プリーズ・イート・ミー
「わたしが小さくなってるの。これぐらいかな」


親指と人差し指を使い、3センチぐらいを示す。


「で、地面が真っ白でやけに柔らかくて、雪でも積もってるのかな……って思ったら、そういう感じでもなくて。触ってみたら、手にべっとりひっついて、甘い匂いがするし、横にはでっかい苺があるしで。しかもなぜか、わたしサンタのコスプレしててさぁ……」

「もしかして、それって、クリスマスケーキの上に乗ってるってことですか?」

「そうそう」とわたしは頷く。

「サンタのコスプレしてるってことは……奈々子さん自身がクリスマスケーキの飾りになってるってことですよね? たしかに乗ってますもんね、サンタさん」


あれ可愛いですよね、と、杏里ちゃんは口元を緩ませる。


「というか、楽しそうな夢じゃないですか~。特大のケーキ食べ放題ですよ!」

「そんな呑気なもんじゃないって。想像してみてよ、自分が小さくなった世界を……。

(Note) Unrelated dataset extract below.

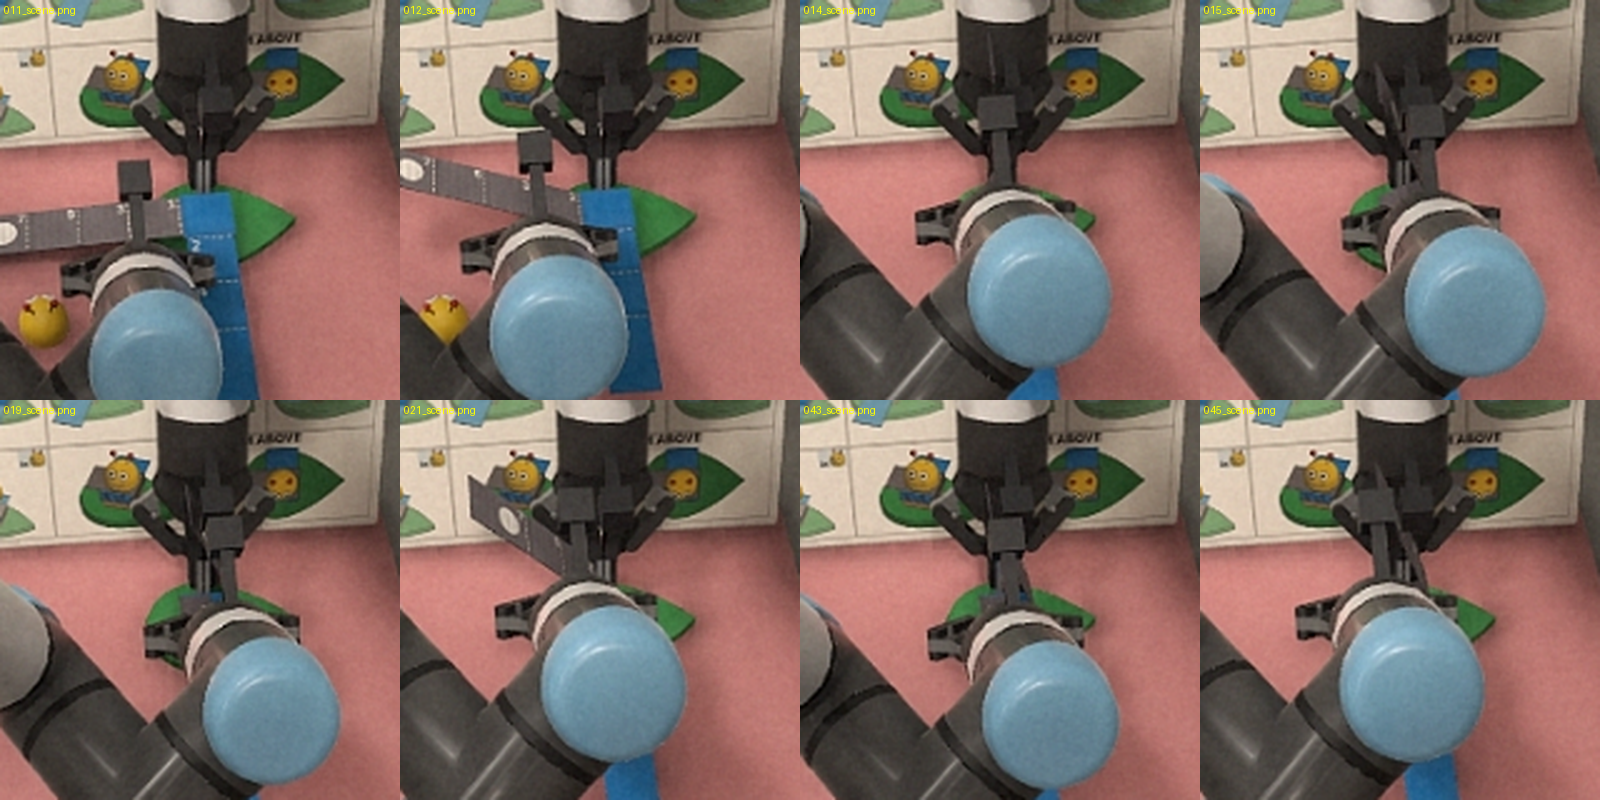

マジで怖かったんだからね」


わたしは自分の体を抱きしめて、ブルっと震える。


「大きなナイフが近づいてきて、ケーキを切り分けていくの」

「きゃー。それは怖いかも~」って、杏里ちゃんが眉を寄せる。

「で、なんとか落とされないように、四つんばいになってしゃがみこんでたら。わたしが乗ってる部分が、ついに誰かの取り皿に乗せられてさ……」


ああ……ここから先はもう恐怖でしかなかった。